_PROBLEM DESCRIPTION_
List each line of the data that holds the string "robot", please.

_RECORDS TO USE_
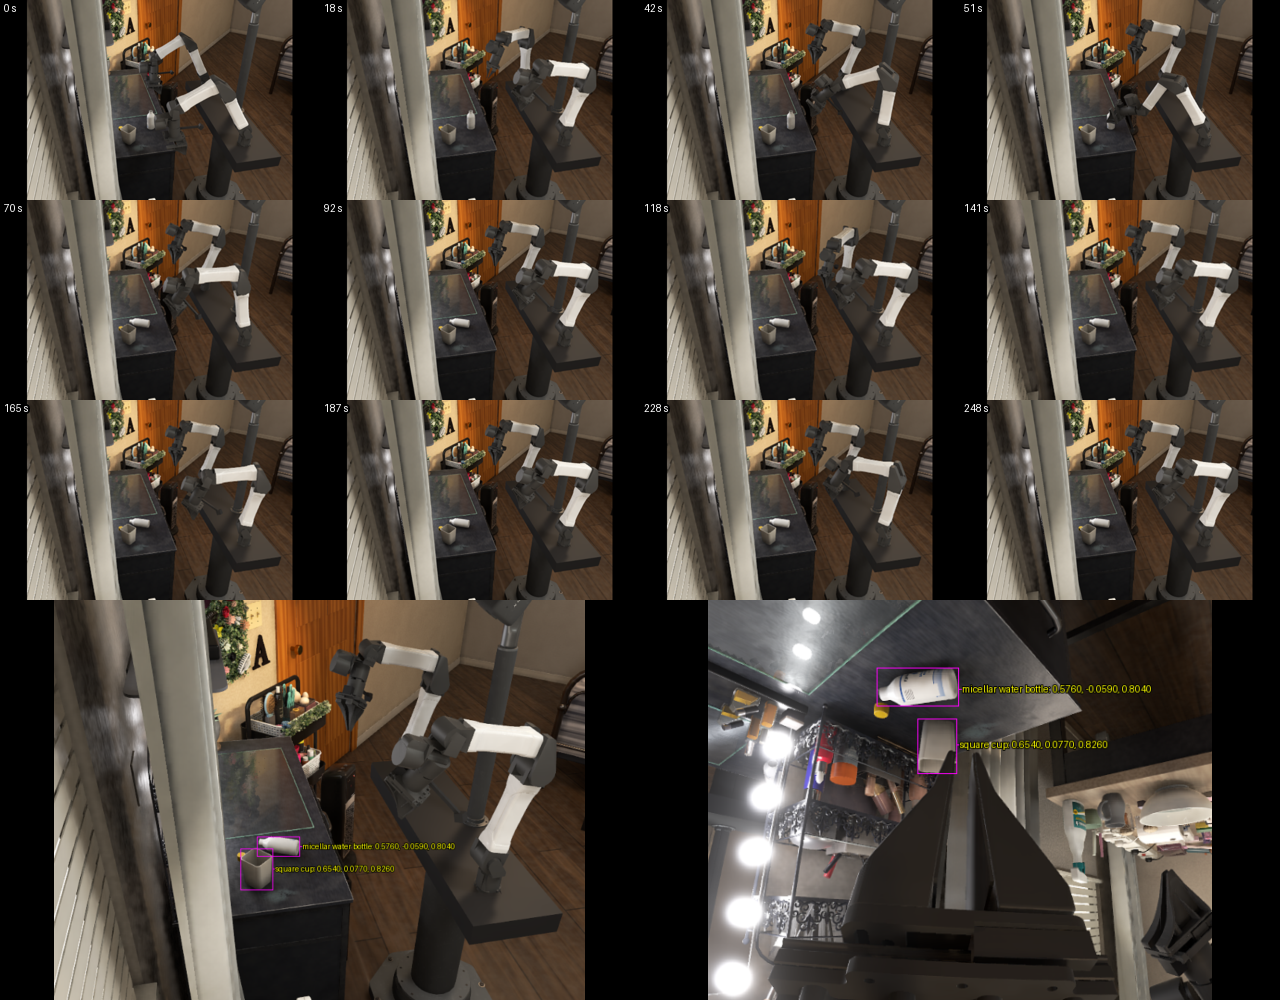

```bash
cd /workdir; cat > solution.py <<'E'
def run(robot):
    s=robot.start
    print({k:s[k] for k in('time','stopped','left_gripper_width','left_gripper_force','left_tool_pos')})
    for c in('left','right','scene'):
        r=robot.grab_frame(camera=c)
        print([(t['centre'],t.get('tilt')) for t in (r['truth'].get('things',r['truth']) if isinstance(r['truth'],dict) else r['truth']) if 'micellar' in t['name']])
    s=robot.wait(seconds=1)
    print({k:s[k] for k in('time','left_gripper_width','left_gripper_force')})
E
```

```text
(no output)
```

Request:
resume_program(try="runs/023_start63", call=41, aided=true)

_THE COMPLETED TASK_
def run(robot):
    s=robot.start
        r=robot.grab_frame(camera=c)
    s=robot.wait(seconds=1)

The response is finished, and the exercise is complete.